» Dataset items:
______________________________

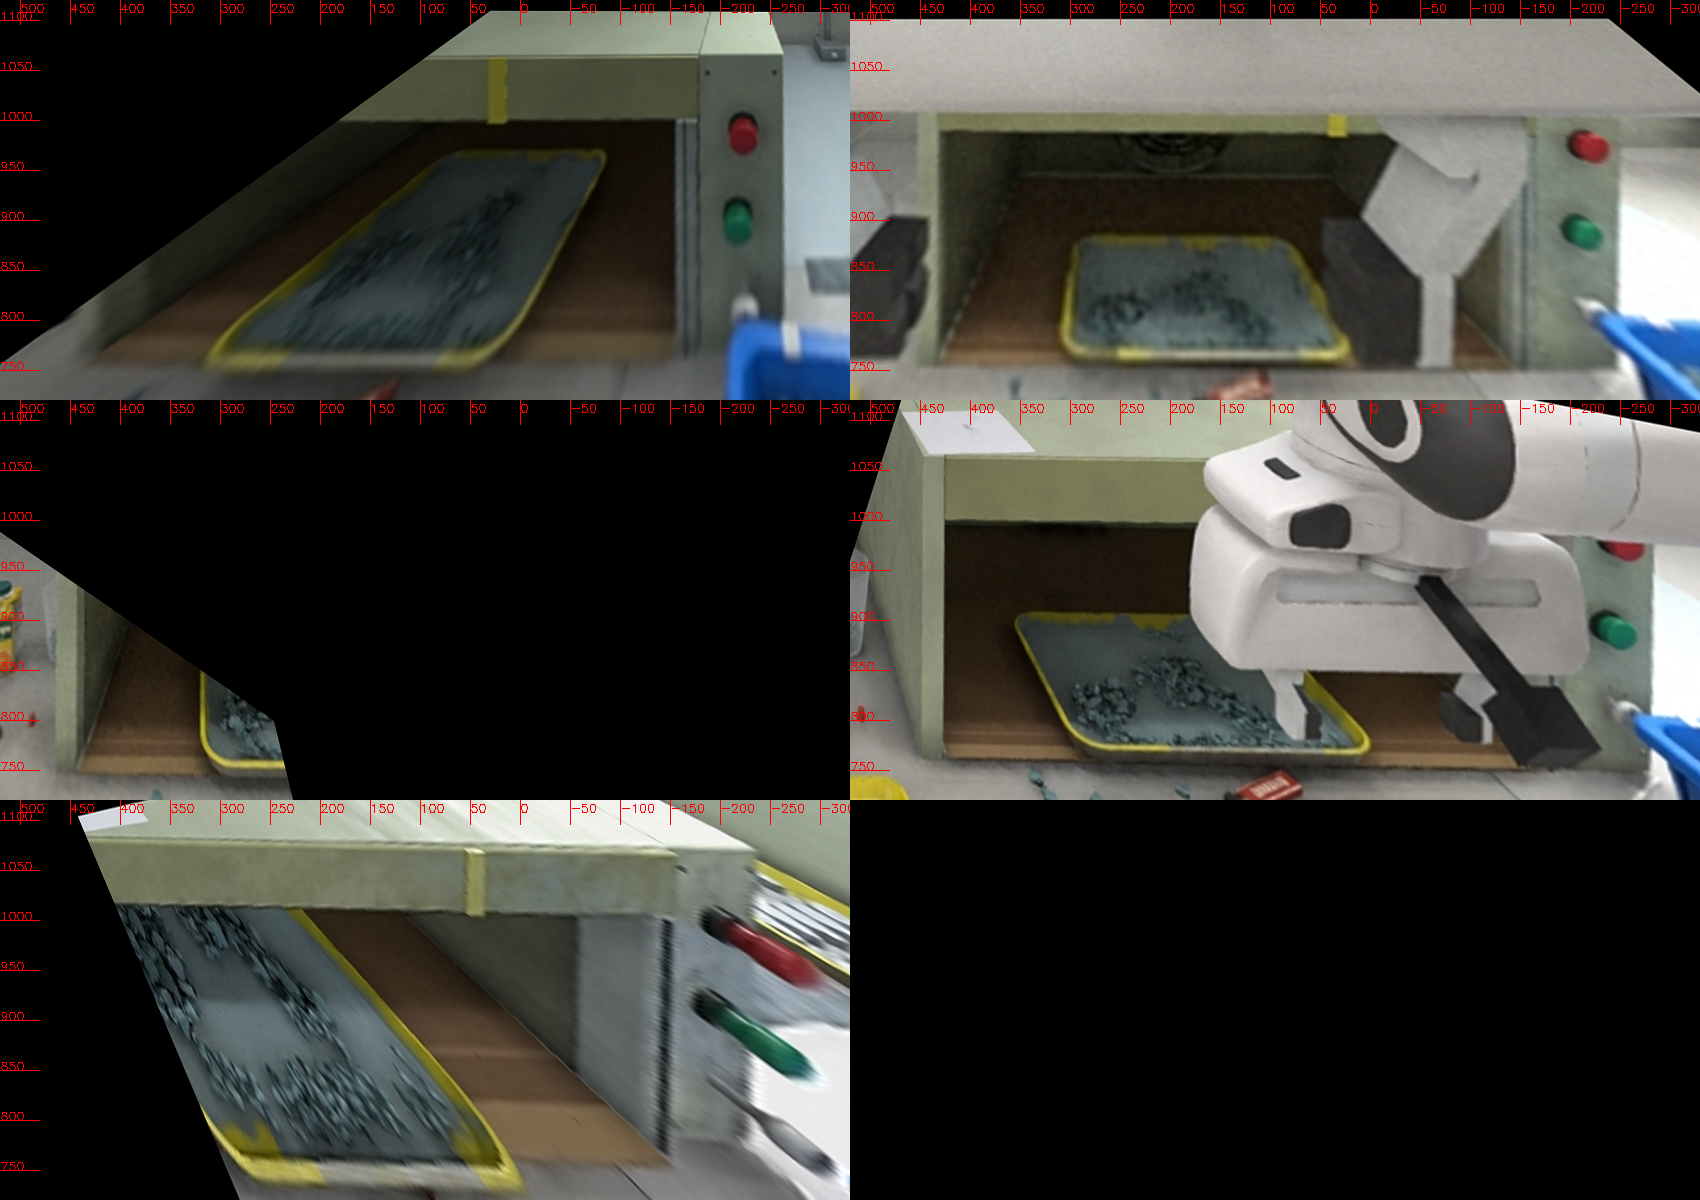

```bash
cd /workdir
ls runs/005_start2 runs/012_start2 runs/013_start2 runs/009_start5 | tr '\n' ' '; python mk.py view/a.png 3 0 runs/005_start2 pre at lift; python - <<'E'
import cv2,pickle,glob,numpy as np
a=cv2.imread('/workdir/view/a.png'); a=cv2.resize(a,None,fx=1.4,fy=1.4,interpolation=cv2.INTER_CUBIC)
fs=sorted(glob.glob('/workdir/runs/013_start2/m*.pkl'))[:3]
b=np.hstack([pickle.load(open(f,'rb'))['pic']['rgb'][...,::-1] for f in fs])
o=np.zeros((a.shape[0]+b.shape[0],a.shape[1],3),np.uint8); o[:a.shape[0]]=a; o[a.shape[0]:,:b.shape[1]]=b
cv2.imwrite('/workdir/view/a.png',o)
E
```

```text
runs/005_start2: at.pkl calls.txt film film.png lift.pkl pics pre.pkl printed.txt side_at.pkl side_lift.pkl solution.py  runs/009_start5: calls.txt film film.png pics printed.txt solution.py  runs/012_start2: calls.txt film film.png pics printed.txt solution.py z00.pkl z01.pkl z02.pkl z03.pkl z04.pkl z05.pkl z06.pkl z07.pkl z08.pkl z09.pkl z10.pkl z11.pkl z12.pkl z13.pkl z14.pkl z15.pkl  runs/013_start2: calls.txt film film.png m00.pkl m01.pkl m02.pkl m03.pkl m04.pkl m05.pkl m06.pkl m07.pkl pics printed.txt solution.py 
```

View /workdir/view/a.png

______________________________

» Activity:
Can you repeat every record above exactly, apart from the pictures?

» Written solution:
```bash
cd /workdir
ls runs/005_start2 runs/012_start2 runs/013_start2 runs/009_start5 | tr '\n' ' '; python mk.py view/a.png 3 0 runs/005_start2 pre at lift; python - <<'E'
import cv2,pickle,glob,numpy as np
a=cv2.imread('/workdir/view/a.png'); a=cv2.resize(a,None,fx=1.4,fy=1.4,interpolation=cv2.INTER_CUBIC)
fs=sorted(glob.glob('/workdir/runs/013_start2/m*.pkl'))[:3]
b=np.hstack([pickle.load(open(f,'rb'))['pic']['rgb'][...,::-1] for f in fs])
o=np.zeros((a.shape[0]+b.shape[0],a.shape[1],3),np.uint8); o[:a.shape[0]]=a; o[a.shape[0]:,:b.shape[1]]=b
cv2.imwrite('/workdir/view/a.png',o)
E
```

```text
runs/005_start2: at.pkl calls.txt film film.png lift.pkl pics pre.pkl printed.txt side_at.pkl side_lift.pkl solution.py  runs/009_start5: calls.txt film film.png pics printed.txt solution.py  runs/012_start2: calls.txt film film.png pics printed.txt solution.py z00.pkl z01.pkl z02.pkl z03.pkl z04.pkl z05.pkl z06.pkl z07.pkl z08.pkl z09.pkl z10.pkl z11.pkl z12.pkl z13.pkl z14.pkl z15.pkl  runs/013_start2: calls.txt film film.png m00.pkl m01.pkl m02.pkl m03.pkl m04.pkl m05.pkl m06.pkl m07.pkl pics printed.txt solution.py 
```

View /workdir/view/a.png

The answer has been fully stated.